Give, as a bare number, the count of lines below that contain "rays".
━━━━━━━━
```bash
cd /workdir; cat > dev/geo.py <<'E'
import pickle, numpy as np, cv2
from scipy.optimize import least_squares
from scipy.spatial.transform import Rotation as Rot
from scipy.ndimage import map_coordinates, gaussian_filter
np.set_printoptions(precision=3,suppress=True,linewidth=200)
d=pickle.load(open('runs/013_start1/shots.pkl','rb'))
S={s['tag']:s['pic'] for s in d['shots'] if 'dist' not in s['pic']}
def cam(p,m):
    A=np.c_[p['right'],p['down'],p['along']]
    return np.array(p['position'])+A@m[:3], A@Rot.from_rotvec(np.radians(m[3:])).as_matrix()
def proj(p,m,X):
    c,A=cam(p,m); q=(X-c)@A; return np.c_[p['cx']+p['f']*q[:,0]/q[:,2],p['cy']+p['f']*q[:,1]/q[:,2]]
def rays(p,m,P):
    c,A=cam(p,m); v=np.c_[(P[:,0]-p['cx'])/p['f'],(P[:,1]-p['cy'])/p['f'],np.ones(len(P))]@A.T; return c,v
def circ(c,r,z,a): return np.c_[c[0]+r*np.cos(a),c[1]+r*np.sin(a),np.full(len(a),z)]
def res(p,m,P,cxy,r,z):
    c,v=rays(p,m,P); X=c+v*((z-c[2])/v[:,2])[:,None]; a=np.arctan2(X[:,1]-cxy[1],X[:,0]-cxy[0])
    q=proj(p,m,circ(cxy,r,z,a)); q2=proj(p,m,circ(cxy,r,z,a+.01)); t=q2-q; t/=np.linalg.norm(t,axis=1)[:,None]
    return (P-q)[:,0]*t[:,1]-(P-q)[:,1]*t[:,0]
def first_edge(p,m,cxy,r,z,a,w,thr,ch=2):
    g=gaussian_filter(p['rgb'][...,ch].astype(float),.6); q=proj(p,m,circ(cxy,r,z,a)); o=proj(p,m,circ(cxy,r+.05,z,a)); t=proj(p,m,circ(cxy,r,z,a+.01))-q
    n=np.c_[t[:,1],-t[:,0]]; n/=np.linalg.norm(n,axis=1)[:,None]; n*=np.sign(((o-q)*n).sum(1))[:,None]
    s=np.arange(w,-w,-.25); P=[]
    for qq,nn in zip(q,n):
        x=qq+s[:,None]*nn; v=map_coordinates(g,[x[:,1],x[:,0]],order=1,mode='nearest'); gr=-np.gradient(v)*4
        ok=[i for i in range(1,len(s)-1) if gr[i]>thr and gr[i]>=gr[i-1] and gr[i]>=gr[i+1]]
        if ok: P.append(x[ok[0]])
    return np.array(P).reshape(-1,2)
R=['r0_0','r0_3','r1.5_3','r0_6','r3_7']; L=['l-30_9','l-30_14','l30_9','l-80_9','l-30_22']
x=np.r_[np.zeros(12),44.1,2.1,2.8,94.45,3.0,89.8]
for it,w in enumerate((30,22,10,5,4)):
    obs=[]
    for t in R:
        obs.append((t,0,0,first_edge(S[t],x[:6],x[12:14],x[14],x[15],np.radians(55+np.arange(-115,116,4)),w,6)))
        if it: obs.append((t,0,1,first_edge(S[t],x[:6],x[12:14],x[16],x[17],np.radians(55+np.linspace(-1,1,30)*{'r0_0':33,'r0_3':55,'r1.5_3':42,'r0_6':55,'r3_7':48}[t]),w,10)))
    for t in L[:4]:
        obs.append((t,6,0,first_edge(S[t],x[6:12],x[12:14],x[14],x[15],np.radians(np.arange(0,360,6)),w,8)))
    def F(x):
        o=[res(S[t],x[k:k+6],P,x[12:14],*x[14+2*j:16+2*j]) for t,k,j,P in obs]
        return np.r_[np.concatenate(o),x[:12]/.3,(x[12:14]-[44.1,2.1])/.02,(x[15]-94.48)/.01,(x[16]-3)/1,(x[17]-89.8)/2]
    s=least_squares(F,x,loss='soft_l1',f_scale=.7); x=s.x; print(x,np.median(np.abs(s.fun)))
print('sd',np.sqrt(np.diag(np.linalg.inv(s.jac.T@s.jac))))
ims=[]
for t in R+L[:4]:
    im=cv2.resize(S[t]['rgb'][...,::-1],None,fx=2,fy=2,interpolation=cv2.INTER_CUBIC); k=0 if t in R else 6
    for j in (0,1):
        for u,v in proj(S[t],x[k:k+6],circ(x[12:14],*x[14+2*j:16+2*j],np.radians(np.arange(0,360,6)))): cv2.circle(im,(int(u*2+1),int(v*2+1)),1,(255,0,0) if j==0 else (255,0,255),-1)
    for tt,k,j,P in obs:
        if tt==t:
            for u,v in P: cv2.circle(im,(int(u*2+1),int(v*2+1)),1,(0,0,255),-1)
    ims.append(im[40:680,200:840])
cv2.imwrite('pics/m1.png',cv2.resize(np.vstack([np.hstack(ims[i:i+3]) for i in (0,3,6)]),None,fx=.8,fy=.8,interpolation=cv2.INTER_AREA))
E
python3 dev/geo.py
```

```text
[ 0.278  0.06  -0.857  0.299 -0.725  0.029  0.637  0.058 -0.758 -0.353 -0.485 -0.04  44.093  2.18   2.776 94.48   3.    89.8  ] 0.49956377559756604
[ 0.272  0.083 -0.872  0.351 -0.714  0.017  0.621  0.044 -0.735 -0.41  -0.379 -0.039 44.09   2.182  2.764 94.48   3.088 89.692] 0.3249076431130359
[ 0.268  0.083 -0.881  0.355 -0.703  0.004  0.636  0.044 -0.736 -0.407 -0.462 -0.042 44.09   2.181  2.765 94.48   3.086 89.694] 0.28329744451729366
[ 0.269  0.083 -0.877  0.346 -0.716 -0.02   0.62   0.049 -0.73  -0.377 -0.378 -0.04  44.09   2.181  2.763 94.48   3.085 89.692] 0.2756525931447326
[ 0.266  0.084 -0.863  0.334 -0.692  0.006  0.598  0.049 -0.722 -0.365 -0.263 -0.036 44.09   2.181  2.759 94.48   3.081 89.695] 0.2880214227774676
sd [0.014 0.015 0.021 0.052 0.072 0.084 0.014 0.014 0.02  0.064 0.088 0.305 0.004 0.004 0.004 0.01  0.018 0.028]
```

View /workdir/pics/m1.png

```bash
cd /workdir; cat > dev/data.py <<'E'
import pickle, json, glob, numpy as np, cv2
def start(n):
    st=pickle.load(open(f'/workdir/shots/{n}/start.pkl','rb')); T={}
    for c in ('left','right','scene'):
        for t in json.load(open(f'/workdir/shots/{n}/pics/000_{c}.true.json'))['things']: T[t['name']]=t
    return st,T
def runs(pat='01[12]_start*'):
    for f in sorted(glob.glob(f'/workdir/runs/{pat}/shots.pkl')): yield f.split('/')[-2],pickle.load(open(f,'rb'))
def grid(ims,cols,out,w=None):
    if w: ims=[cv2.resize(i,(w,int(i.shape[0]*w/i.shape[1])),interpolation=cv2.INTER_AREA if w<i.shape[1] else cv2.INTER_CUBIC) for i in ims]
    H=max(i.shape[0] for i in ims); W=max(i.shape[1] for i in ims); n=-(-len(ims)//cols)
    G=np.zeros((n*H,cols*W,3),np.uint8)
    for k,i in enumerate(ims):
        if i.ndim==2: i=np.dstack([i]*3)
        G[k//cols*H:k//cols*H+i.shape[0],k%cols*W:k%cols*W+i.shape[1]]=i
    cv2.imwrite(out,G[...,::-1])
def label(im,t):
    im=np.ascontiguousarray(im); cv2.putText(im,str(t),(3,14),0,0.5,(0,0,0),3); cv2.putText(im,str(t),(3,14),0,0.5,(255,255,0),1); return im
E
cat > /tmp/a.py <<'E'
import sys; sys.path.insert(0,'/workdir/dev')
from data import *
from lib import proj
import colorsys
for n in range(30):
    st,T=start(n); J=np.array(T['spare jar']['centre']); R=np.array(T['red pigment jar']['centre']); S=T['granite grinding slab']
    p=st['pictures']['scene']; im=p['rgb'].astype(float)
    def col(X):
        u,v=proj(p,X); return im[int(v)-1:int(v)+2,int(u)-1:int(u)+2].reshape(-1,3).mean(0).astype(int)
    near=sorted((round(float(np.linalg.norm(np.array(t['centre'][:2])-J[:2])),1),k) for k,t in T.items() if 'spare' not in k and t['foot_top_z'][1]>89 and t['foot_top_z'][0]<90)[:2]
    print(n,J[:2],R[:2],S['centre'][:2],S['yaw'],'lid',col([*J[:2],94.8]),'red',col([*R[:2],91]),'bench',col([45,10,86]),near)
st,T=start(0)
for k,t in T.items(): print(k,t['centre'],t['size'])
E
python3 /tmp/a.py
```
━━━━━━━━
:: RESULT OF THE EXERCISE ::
2